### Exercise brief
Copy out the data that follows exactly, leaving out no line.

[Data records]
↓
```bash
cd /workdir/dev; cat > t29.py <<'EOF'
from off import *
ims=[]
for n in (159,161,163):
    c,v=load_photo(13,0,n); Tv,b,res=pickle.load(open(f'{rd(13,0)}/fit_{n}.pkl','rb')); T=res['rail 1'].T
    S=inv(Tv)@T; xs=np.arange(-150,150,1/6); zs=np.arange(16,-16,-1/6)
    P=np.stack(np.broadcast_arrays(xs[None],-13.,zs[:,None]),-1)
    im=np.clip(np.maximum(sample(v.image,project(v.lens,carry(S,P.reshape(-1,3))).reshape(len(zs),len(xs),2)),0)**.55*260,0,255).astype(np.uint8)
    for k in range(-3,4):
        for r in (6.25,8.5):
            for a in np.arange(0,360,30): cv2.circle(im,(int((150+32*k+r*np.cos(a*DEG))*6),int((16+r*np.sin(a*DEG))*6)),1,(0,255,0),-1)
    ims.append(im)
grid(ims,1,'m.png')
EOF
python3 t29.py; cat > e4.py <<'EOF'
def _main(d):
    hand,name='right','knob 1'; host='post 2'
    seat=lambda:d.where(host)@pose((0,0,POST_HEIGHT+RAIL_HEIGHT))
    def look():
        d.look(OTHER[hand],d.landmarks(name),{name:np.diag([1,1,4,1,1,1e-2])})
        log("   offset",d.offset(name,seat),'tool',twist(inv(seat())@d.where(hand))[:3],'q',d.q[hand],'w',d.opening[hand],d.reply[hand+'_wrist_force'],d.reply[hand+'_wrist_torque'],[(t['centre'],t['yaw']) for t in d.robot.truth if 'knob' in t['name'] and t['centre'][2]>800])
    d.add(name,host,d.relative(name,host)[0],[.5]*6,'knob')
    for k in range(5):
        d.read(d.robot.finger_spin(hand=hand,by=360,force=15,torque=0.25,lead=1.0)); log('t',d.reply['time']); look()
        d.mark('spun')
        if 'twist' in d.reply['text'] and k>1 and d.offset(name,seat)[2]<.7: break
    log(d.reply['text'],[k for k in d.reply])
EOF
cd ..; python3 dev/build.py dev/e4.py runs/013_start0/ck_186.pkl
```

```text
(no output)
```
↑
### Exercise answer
```bash
cd /workdir/dev; cat > t29.py <<'EOF'
from off import *
ims=[]
for n in (159,161,163):
    c,v=load_photo(13,0,n); Tv,b,res=pickle.load(open(f'{rd(13,0)}/fit_{n}.pkl','rb')); T=res['rail 1'].T
    S=inv(Tv)@T; xs=np.arange(-150,150,1/6); zs=np.arange(16,-16,-1/6)
    P=np.stack(np.broadcast_arrays(xs[None],-13.,zs[:,None]),-1)
    im=np.clip(np.maximum(sample(v.image,project(v.lens,carry(S,P.reshape(-1,3))).reshape(len(zs),len(xs),2)),0)**.55*260,0,255).astype(np.uint8)
    for k in range(-3,4):
        for r in (6.25,8.5):
            for a in np.arange(0,360,30): cv2.circle(im,(int((150+32*k+r*np.cos(a*DEG))*6),int((16+r*np.sin(a*DEG))*6)),1,(0,255,0),-1)
    ims.append(im)
grid(ims,1,'m.png')
EOF
python3 t29.py; cat > e4.py <<'EOF'
def _main(d):
    hand,name='right','knob 1'; host='post 2'
    seat=lambda:d.where(host)@pose((0,0,POST_HEIGHT+RAIL_HEIGHT))
    def look():
        d.look(OTHER[hand],d.landmarks(name),{name:np.diag([1,1,4,1,1,1e-2])})
        log("   offset",d.offset(name,seat),'tool',twist(inv(seat())@d.where(hand))[:3],'q',d.q[hand],'w',d.opening[hand],d.reply[hand+'_wrist_force'],d.reply[hand+'_wrist_torque'],[(t['centre'],t['yaw']) for t in d.robot.truth if 'knob' in t['name'] and t['centre'][2]>800])
    d.add(name,host,d.relative(name,host)[0],[.5]*6,'knob')
    for k in range(5):
        d.read(d.robot.finger_spin(hand=hand,by=360,force=15,torque=0.25,lead=1.0)); log('t',d.reply['time']); look()
        d.mark('spun')
        if 'twist' in d.reply['text'] and k>1 and d.offset(name,seat)[2]<.7: break
    log(d.reply['text'],[k for k in d.reply])
EOF
cd ..; python3 dev/build.py dev/e4.py runs/013_start0/ck_186.pkl
```

```text
(no output)
```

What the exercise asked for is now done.